Saturday, September 7, 2019

Lose the Weight

"Sometimes the weight you need to lose isn't on your body."

These days life is pretty different than say back in 2016 which is the last time I wrote. I've been married now for 2 1/2 years and there's no denying it - I've changed. Particularly around my waistline. Now, you may think this would be a rant about how folks keeping asking and assuming I'm expecting a baby due to my belly being a bit bigger than it used to be. And it is, but there's more to the story than that.

As a woman of 36, my body just doesn't look like it used to. Size 4 is a far distant memory from my early 20s. And with everyone assuming my little belly on my still somewhat slender frame means there's a baby on board, I'm forced to choose my wardrobe with more "flowing" options instead of tight fitting. This doesn't bother me at all. I've never been the self conscious type and that certainly isn't changing with age. Most people are more embarrassed than me when I respond with a polite smile and say, "No, I'm not expecting. Just fat and happy from a good marriage I suppose."

The reason behind my weight is not a new story. I could eat better but I'm never giving up carbs. I could exercise more, or at all. I could stress less but couldn't we all? I could drink less however my porch is way too perfect for afternoon cocktails to deny this pleasure. To be perfectly honest, I'd rather be happy than fit into a pair of size 4 skinny jeans anymore. My physical weight is not the problem at hand.
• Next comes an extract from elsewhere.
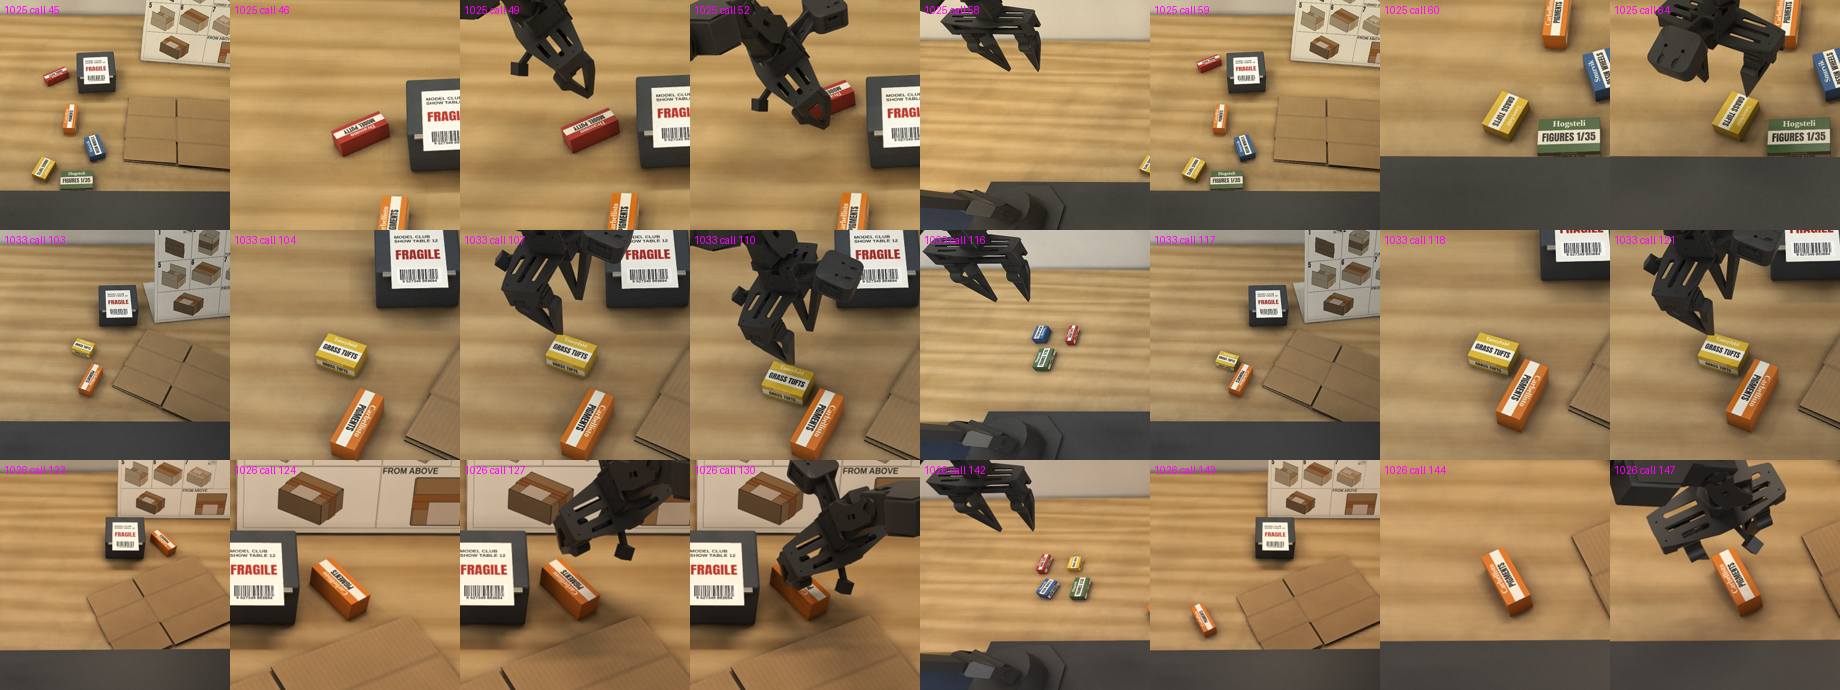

It's the weight of everything else.

It's the weight that comes behind the baby question that people ask and don't realize what that might mean to a couple that's trying. It's the weight behind trying to be a good leader & coach at work to a team that depends on you. It's the weight of no longer being frequent visitors for cocktail hour downtown and realizing your list of friends has changed due to that. It's the weight of despite having the most loving, supportive husband in the world, making sure that you're being the best partner and providing him with what he needs every day from his wife. It's the weight of relationships that no longer suit your changed life or perhaps the new priorities that come with being married and soon-to-be new home owners.

I can't help but wonder if that means I should be using the same attitude towards my closet in the rest of my life. What are the more flowing options for everything else I mentioned? I think the answer is to live in the present. Of course, I should look at the future but I can't look so hard that my expectations create fear instead of hope. I control the things I can and stop letting the rest weigh me down. I spend time with the friends who choose to be with me too and don't hold a grudge if it's been awhile since we hung out because life is different for us all. I spend time continuing to coach myself on being a good leader and make sure my team's needs are above my own. And I'm not giving up my porch time cocktails....that's an essential solution that flows into my glass to help lighten the load when the weight gets to be too much. If the weight in your life is getting to be too much, come join me on the porch and let's unload it. We'll worry about the calorie intake later.